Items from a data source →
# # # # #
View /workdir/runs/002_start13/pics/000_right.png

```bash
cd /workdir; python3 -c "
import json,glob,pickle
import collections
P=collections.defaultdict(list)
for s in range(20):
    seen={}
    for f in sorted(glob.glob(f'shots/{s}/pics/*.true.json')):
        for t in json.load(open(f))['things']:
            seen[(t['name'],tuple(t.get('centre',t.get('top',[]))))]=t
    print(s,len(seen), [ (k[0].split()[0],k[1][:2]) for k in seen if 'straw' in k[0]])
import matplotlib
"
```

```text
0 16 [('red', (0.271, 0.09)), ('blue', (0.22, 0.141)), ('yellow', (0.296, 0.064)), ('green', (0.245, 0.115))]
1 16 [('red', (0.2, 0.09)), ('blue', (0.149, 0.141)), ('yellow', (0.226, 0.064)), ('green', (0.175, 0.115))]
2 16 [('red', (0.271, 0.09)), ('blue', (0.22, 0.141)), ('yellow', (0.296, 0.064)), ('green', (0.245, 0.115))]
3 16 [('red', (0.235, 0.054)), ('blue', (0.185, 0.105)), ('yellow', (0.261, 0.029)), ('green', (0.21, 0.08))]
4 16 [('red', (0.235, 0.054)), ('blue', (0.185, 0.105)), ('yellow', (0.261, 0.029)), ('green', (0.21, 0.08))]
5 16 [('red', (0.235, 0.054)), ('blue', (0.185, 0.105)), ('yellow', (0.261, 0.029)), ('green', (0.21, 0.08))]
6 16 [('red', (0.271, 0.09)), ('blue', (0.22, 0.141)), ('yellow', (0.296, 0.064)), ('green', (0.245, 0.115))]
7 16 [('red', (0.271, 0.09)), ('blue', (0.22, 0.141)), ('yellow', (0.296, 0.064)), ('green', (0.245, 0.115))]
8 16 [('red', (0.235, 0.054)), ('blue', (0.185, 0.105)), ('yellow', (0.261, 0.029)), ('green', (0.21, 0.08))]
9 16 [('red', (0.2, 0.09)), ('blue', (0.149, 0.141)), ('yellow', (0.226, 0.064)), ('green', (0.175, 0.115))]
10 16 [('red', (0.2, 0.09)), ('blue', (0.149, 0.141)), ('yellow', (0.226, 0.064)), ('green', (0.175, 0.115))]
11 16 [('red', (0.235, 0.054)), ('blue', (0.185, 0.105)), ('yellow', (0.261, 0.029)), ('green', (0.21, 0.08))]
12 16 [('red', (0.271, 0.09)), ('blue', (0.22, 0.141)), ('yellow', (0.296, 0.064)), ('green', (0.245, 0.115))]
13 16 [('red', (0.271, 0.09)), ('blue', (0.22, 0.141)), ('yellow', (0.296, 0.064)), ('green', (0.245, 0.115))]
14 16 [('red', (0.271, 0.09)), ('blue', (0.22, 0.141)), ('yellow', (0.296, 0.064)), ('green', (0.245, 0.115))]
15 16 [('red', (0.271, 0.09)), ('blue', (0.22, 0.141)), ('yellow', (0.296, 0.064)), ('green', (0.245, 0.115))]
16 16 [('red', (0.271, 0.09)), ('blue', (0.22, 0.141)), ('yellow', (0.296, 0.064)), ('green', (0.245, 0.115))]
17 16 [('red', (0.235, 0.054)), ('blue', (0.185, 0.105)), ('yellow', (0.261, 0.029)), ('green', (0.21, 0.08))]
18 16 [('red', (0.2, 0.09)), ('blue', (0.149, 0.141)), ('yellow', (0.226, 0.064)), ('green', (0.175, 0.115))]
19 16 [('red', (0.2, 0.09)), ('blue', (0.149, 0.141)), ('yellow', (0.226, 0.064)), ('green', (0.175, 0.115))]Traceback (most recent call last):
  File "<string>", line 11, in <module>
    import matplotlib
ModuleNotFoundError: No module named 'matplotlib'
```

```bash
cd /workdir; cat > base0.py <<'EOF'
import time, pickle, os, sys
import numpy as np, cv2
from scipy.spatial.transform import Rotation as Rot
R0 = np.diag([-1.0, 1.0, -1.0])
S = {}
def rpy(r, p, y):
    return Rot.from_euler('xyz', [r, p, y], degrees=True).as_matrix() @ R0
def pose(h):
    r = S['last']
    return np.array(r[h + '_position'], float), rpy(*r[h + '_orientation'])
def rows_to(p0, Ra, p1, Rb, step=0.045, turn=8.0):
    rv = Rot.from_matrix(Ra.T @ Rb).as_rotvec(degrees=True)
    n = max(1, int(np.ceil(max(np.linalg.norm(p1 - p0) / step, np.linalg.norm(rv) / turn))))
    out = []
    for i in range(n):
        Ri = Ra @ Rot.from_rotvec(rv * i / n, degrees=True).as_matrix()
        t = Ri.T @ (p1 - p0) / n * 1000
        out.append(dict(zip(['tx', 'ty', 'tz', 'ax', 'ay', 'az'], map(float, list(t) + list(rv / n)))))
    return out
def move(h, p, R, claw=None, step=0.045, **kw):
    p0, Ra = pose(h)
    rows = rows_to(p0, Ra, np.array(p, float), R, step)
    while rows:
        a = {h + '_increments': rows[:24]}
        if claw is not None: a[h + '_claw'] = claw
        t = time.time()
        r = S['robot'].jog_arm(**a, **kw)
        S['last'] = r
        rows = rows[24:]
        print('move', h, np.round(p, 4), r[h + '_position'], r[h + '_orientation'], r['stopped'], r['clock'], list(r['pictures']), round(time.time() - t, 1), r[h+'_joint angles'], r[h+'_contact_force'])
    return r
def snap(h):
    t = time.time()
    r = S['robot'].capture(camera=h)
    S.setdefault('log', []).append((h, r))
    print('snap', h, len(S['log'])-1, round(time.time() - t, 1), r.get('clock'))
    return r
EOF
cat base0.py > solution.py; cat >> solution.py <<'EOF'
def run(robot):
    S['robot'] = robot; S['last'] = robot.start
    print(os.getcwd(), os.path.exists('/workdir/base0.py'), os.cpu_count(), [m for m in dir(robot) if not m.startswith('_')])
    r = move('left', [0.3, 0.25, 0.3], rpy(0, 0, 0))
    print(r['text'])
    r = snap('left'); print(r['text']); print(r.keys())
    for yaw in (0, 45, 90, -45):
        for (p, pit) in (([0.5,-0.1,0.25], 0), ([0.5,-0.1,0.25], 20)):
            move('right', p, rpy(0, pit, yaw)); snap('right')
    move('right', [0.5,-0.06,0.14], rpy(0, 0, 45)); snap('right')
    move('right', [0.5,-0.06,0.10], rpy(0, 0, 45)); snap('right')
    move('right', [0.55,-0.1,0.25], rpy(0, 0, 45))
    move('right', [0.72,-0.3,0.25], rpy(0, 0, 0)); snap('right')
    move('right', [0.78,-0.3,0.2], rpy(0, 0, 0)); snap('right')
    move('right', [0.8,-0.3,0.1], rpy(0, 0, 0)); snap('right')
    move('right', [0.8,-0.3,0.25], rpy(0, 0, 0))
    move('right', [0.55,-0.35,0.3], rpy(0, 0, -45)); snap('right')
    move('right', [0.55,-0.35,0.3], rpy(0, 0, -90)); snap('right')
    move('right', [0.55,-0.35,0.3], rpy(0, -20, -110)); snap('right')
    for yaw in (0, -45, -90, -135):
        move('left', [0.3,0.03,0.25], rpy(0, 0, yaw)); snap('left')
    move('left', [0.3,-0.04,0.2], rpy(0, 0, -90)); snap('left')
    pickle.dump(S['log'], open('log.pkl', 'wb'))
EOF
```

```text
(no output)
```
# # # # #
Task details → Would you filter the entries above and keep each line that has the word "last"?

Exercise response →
19 16 [('red', (0.2, 0.09)), ('blue', (0.149, 0.141)), ('yellow', (0.226, 0.064)), ('green', (0.175, 0.115))]Traceback (most recent call last):
    r = S['last']
        S['last'] = r
    S['robot'] = robot; S['last'] = robot.start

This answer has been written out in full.